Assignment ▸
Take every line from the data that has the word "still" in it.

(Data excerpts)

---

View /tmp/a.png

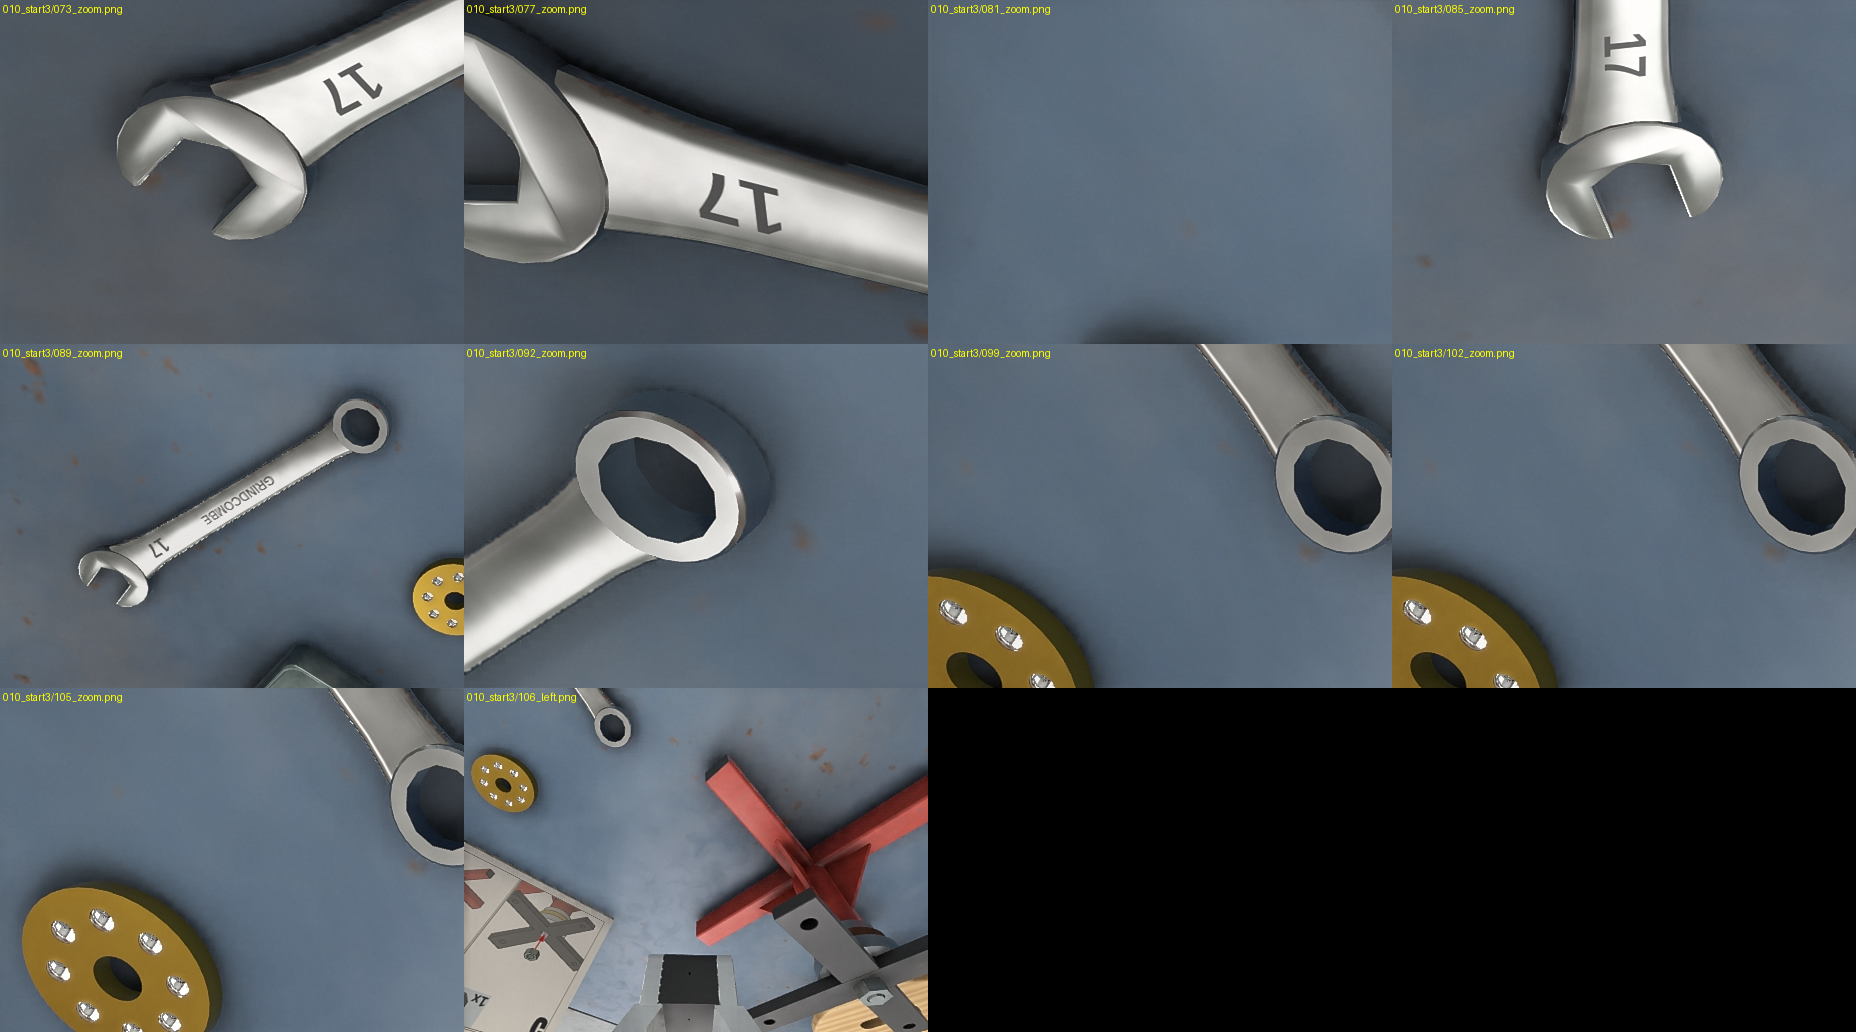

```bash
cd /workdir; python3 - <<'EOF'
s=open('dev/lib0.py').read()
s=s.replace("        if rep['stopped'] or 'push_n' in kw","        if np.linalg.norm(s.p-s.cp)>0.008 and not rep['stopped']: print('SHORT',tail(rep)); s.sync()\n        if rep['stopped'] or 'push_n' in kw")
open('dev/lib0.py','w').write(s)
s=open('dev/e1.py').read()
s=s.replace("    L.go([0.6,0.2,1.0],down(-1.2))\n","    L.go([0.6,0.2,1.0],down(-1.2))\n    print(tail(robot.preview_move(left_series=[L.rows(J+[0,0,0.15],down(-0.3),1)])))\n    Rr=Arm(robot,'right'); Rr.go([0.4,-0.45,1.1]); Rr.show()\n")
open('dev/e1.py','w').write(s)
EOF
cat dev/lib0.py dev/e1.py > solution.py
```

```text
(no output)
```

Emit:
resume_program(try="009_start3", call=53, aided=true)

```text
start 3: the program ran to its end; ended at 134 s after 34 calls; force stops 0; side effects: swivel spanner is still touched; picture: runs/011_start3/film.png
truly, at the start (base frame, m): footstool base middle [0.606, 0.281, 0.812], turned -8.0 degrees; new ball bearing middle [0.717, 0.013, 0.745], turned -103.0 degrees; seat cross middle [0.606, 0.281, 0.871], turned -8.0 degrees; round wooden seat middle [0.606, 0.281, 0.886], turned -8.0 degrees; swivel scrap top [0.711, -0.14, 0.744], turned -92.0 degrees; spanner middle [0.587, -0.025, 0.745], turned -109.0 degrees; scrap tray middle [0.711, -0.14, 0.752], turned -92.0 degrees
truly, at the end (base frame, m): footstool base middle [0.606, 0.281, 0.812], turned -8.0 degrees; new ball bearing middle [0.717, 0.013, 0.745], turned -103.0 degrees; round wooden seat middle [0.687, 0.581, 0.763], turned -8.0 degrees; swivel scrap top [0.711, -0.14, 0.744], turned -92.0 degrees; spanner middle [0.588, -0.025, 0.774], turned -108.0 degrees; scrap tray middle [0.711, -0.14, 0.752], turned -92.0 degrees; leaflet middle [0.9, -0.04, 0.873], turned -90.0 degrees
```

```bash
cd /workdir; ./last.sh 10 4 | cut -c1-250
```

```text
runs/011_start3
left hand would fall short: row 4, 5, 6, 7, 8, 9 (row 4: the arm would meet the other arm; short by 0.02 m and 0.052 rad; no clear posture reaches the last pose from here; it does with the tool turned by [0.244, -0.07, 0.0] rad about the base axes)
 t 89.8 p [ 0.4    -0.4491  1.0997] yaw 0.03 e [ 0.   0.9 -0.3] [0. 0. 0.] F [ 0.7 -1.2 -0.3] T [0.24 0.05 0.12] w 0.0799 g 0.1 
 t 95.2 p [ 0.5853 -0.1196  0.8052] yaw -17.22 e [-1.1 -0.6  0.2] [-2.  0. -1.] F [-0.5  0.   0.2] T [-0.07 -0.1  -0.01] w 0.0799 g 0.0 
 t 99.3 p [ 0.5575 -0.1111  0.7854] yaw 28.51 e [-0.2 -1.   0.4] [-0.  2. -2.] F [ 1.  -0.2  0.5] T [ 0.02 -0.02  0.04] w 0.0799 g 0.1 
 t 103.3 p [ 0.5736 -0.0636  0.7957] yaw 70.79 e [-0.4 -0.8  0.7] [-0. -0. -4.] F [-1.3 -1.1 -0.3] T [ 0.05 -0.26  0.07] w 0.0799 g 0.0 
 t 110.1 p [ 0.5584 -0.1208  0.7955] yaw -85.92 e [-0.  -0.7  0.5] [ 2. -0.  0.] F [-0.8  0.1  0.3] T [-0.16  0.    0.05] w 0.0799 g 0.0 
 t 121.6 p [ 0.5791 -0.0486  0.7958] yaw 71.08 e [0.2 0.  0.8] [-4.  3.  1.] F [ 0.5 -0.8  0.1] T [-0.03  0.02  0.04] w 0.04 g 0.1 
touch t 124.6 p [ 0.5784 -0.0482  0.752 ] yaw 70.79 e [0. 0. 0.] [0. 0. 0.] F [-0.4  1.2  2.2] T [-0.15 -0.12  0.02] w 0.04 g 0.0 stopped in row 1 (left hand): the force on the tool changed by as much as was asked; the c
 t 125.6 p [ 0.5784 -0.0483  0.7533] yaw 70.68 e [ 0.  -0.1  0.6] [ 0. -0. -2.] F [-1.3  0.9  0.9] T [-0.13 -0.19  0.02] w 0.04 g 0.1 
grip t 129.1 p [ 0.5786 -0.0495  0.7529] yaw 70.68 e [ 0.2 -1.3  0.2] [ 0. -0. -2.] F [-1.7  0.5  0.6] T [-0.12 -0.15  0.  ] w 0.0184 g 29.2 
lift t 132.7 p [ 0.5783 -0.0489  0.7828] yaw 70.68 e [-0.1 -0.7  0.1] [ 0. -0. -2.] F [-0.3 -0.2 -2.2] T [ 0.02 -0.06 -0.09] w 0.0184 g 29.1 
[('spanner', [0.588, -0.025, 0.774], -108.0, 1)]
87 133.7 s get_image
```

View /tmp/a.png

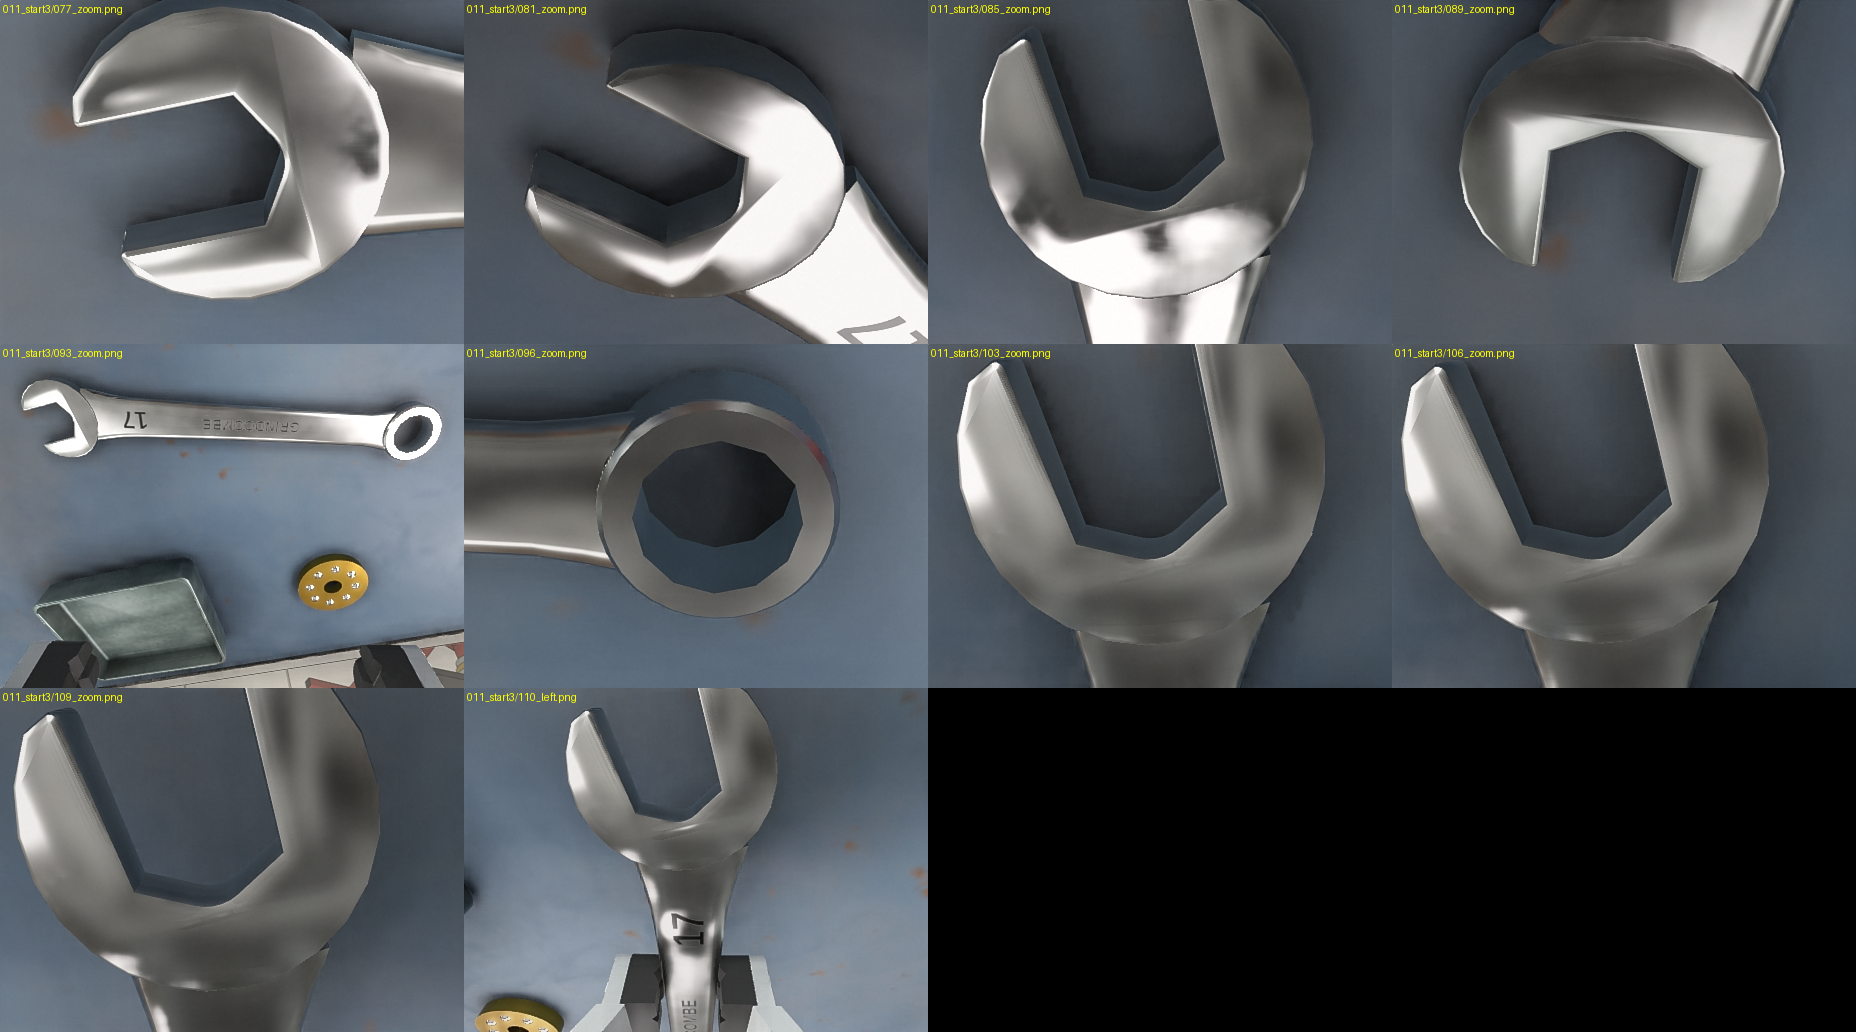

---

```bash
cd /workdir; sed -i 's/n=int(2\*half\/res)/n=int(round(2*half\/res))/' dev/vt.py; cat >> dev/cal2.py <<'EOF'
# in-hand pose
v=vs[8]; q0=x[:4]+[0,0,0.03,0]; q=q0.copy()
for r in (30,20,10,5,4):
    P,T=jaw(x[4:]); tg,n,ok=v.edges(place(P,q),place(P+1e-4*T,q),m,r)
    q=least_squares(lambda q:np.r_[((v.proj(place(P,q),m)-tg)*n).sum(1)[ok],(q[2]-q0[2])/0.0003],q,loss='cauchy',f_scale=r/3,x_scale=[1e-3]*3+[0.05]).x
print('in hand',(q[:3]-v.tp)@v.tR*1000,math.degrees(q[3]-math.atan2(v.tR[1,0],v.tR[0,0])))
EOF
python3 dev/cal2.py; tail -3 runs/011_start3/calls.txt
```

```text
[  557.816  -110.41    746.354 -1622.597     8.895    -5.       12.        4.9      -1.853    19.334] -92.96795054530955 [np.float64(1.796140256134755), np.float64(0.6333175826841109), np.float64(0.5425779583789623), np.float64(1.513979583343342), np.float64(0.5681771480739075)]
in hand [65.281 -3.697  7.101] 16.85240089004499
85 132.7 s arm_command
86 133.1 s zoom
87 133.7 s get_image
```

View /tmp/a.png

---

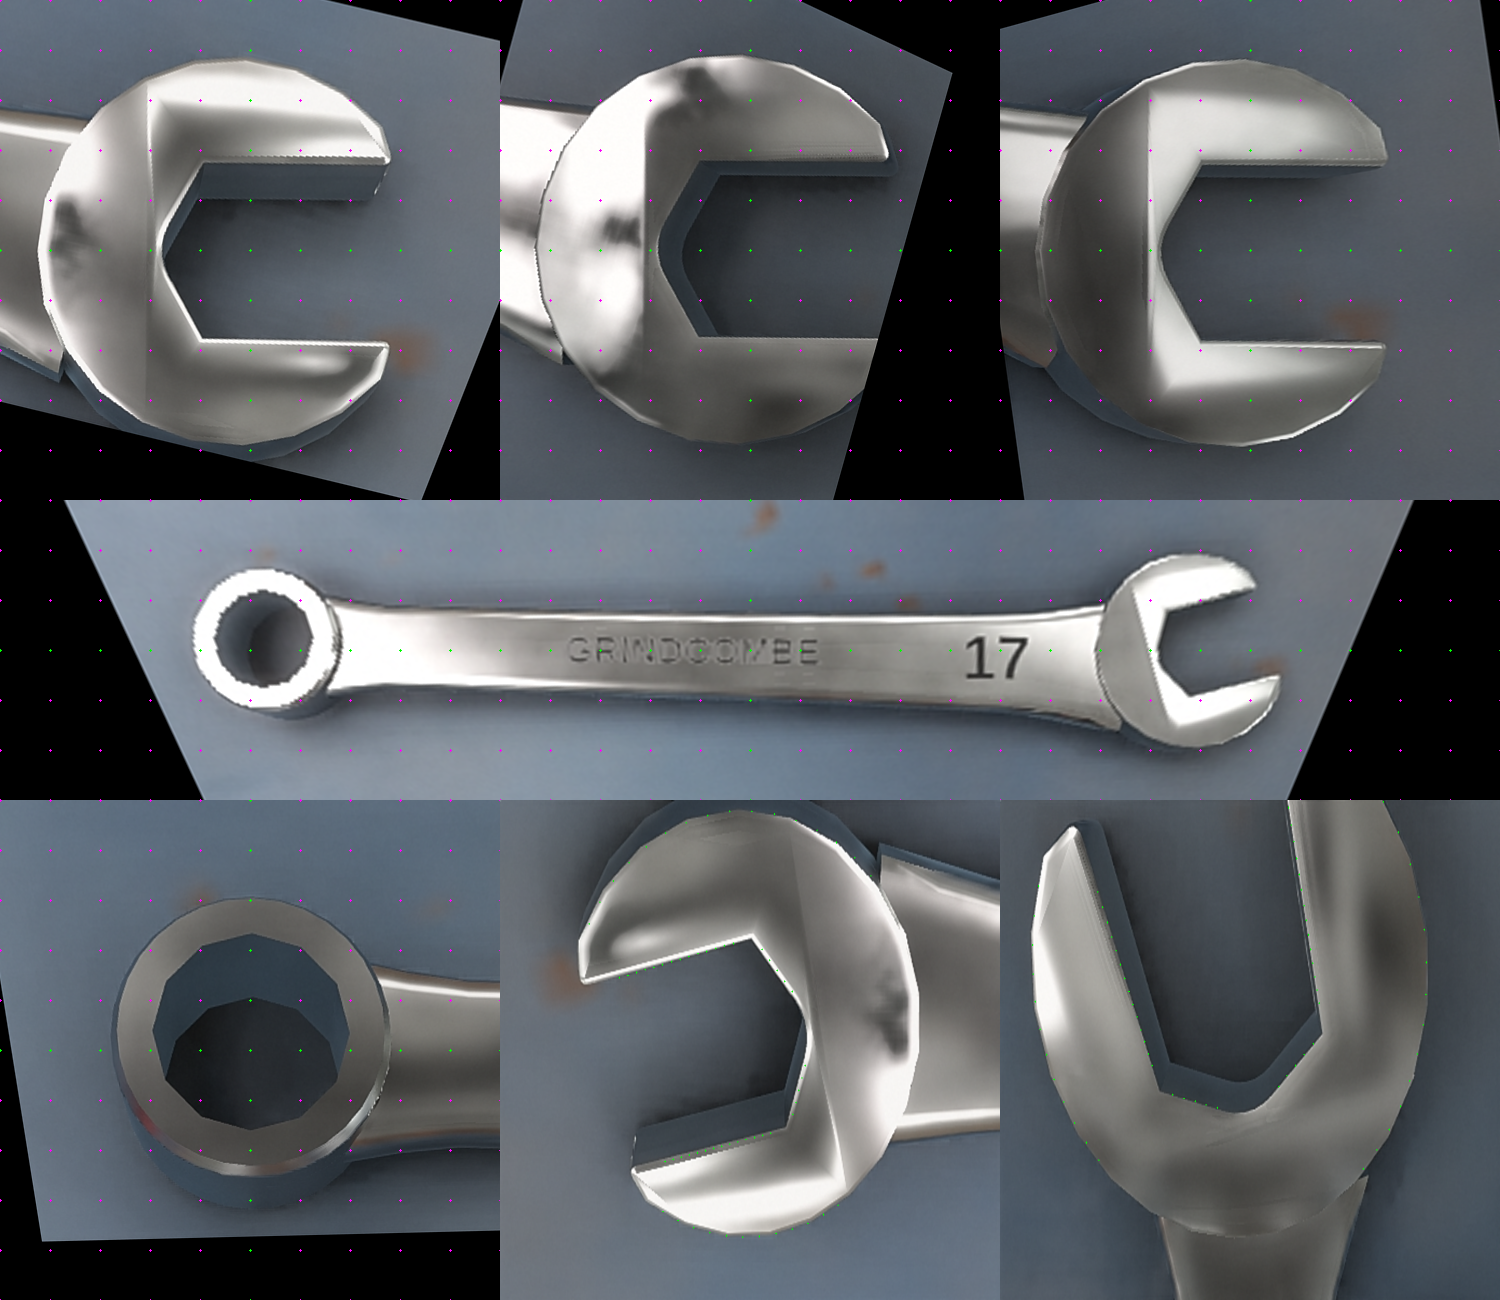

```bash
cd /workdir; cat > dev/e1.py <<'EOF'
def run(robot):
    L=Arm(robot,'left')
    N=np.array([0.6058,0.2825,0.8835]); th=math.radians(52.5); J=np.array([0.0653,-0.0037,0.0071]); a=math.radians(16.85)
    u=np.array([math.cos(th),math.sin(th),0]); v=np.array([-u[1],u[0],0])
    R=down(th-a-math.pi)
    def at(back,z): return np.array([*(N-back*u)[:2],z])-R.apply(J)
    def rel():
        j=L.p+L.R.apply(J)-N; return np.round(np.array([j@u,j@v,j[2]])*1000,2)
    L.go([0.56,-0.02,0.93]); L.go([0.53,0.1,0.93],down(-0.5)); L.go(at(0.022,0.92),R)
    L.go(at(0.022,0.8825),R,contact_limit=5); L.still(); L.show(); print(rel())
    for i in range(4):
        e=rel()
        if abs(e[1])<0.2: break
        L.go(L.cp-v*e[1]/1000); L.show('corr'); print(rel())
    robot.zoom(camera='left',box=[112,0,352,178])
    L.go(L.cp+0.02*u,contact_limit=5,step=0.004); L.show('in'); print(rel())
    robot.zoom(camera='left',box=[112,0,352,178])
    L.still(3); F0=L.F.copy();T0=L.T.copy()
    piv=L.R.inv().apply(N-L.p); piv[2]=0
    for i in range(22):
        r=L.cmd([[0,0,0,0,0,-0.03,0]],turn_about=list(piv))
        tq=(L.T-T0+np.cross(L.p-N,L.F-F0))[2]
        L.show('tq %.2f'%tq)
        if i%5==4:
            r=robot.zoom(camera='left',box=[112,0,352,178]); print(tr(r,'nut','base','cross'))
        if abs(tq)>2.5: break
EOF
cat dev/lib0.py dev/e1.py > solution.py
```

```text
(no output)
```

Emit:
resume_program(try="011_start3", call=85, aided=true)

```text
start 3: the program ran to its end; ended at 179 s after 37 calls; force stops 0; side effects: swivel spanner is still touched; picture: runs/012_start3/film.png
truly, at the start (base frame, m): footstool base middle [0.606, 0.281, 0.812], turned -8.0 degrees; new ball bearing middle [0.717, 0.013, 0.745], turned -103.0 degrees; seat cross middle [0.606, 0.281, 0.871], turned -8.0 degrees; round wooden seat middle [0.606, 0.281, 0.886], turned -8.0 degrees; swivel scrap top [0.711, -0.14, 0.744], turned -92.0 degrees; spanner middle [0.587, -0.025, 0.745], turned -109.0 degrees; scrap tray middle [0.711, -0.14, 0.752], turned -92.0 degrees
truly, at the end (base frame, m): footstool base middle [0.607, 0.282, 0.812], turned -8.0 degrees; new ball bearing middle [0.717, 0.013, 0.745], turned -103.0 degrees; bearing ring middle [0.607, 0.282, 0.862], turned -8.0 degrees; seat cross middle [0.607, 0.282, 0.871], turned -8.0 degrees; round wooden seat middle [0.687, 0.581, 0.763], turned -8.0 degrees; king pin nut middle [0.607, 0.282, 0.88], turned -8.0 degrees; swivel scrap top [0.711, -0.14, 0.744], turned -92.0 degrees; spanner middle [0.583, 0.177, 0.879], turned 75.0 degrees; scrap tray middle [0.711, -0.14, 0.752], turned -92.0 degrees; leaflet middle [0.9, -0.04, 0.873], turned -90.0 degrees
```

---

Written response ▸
start 3: the program ran to its end; ended at 134 s after 34 calls; force stops 0; side effects: swivel spanner is still touched; picture: runs/011_start3/film.png
    L.go(at(0.022,0.8825),R,contact_limit=5); L.still(); L.show(); print(rel())
    L.still(3); F0=L.F.copy();T0=L.T.copy()
start 3: the program ran to its end; ended at 179 s after 37 calls; force stops 0; side effects: swivel spanner is still touched; picture: runs/012_start3/film.png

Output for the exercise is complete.